With, "Only God Forgives," his highly-anticipated follow-up, Refn has reunited with Gosling but the result is an appallingly pretentious bore in which scenes of overly stylised nonsense are interspersed with graphic sequences of nauseating violence. The whole film is so dreadful that not only will most filmgoers feel like walking out before it reaches its conclusion, but many may find themselves retrospectively downgrading their opinions of "Drive" in addition.

Set in Bangkok, the film stars Gosling as Julian, an enigmatic tough guy who runs a semi-legal boxing club with his older brother Billy (Tom Burke). Julian prefers to unwind after a hard day by having himself tied to a chair so that he can watch impassively while his favourite stripper (Rhatha Phongam) masturbates in close proximity. Billy’s recreation consists of acquiring the services of a teenage prostitute and then brutally beating her to death afterwards.


This attracts the attention of local police chief Chang (Vithaya Pansringarm), a man who has his own unique brand of justice. This instigates a series of increasingly brutal and enigmatic events that are without exception, pretentious and gratuitous in the extreme.

 
In amongst the mayhem Julian, for some unexplained reason, decides to invite his favourite stripper to have dinner with him and and his mother (chillingly portrayed by a barely recogniseable Kristen Scott Thomas), which is right up there amongst the most uncomfortable meet-the-parent scenes ever filmed.

Prior to all of this, Refn has taken the kind of base material most ordinarily found in the grubbiest of genre films and approached it in such an overtly stylised manner that the end result transcends its lowly beginnings and mutates into some kind of ludicrous arthouse/grindhouse hybrid.

The trouble with "Only God Forgives" is that he has pushed the stylized look and sound of the film as far as it possibly can go while utterly neglecting everything else. The story is thin to say the least and ridiculously one-dimensional, the characters even less so and there is so little dialogue throughout that it almost feels like a silent movie at times. This is actually a brilliant idea under the circumstances, once you get a load of the tripe script masquerading as dialogue on display… that and the preposterous karaoke scenes with inane subtitles.

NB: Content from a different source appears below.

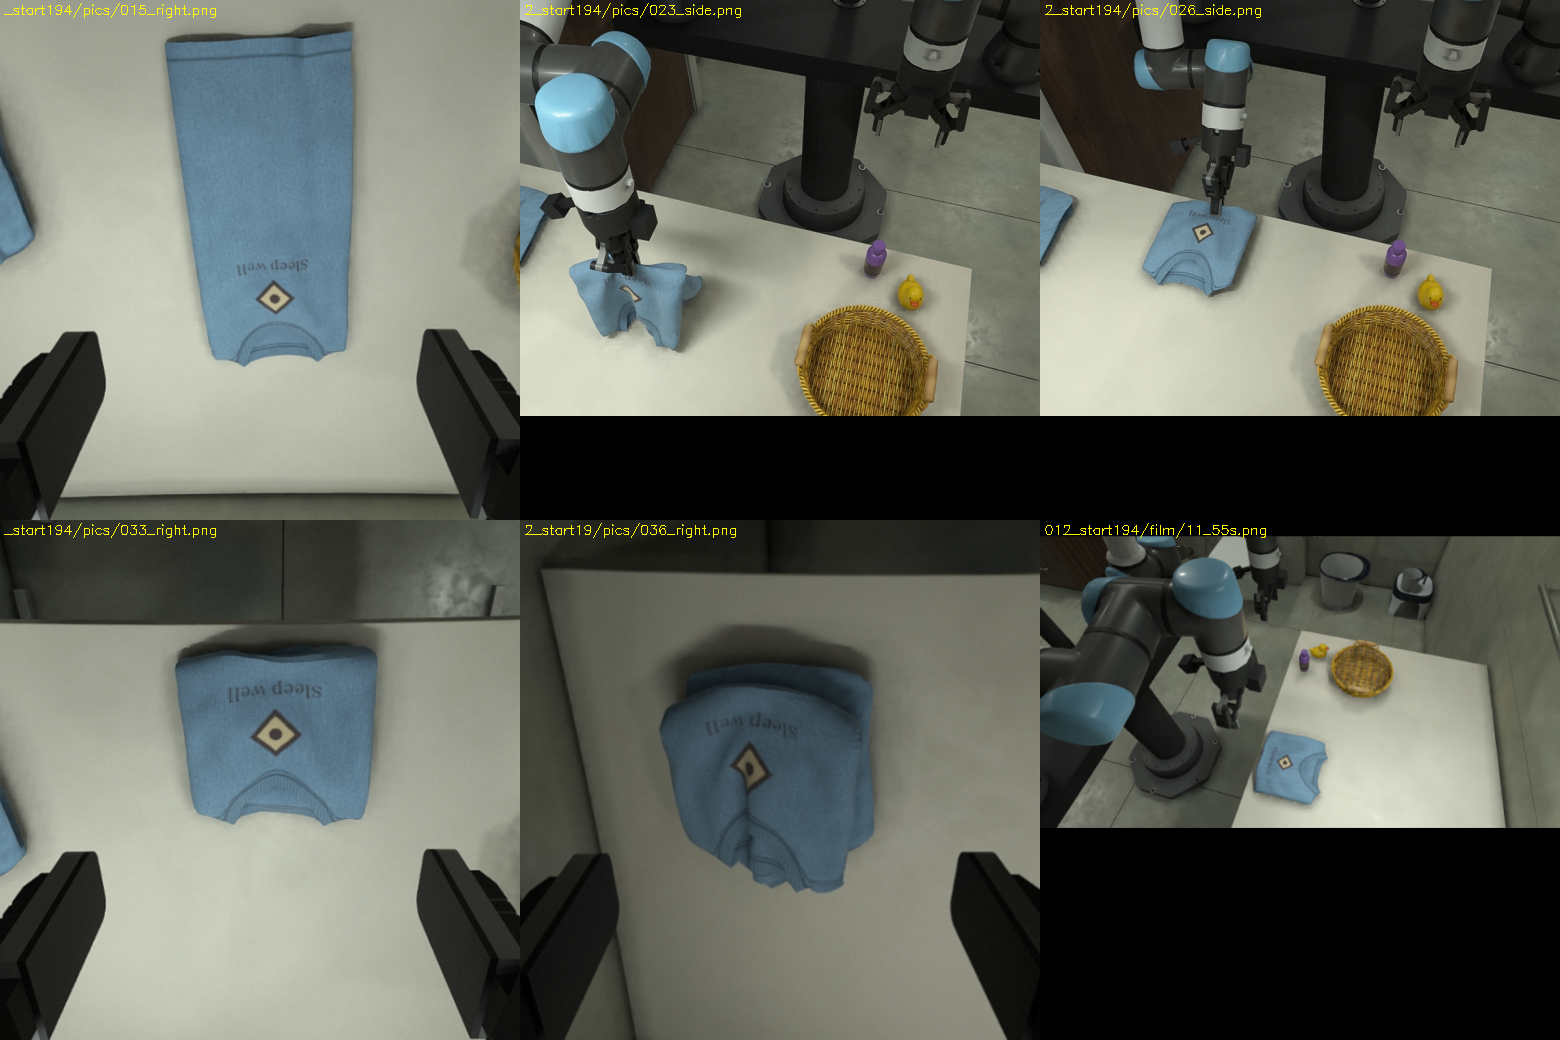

Initially this stripped-down narrative approach is mildly interesting, but there are more words in this review than there are to be had in all of its dialogue exchanges. If the protagonist Julian was meant to be an extreme parody of the classic taciturn antihero, what Gosling does here with him might have been inspired, but I fear that he and Refn want us to take him seriously – making this film all the more laughable as well as nauseating.
 
In summation, “Only God Forgives” is dramatically inert, achingly pretentious and repugnantly violent (we get to see brutal beatings, stabbings, slicings, burnings, dismemberments and eyeball gougings, not to mention (I won't) what occurs during the final scene. This is the kind of feature that is so bad that you almost want to nudge the person next to you to make sure that you are not somehow hallucinating at just how awful it really is. Even if you were to view it as some kind of luridly salacious pulp-art nonsense, it is a failure because for that to happen, it would have to be so bad that it was actually good and it only achieves the first half of that equation. If there is anything good to be said about it, it is that it fails so completely on practically every imaginable level – and that there is the hope that it may serve as a way for Refn to clear the decks of every bad idea and deranged artistic impulse and allow him to approach his next project with a clean slate to match his obvious cinematic talents.

If that proves to be the case, hopefully his next film will find him living up to the immense promise of his earlier films. If not, then – pardon the inevitable irresistible pun - but not even God is likely to forgive him for any future trespasses.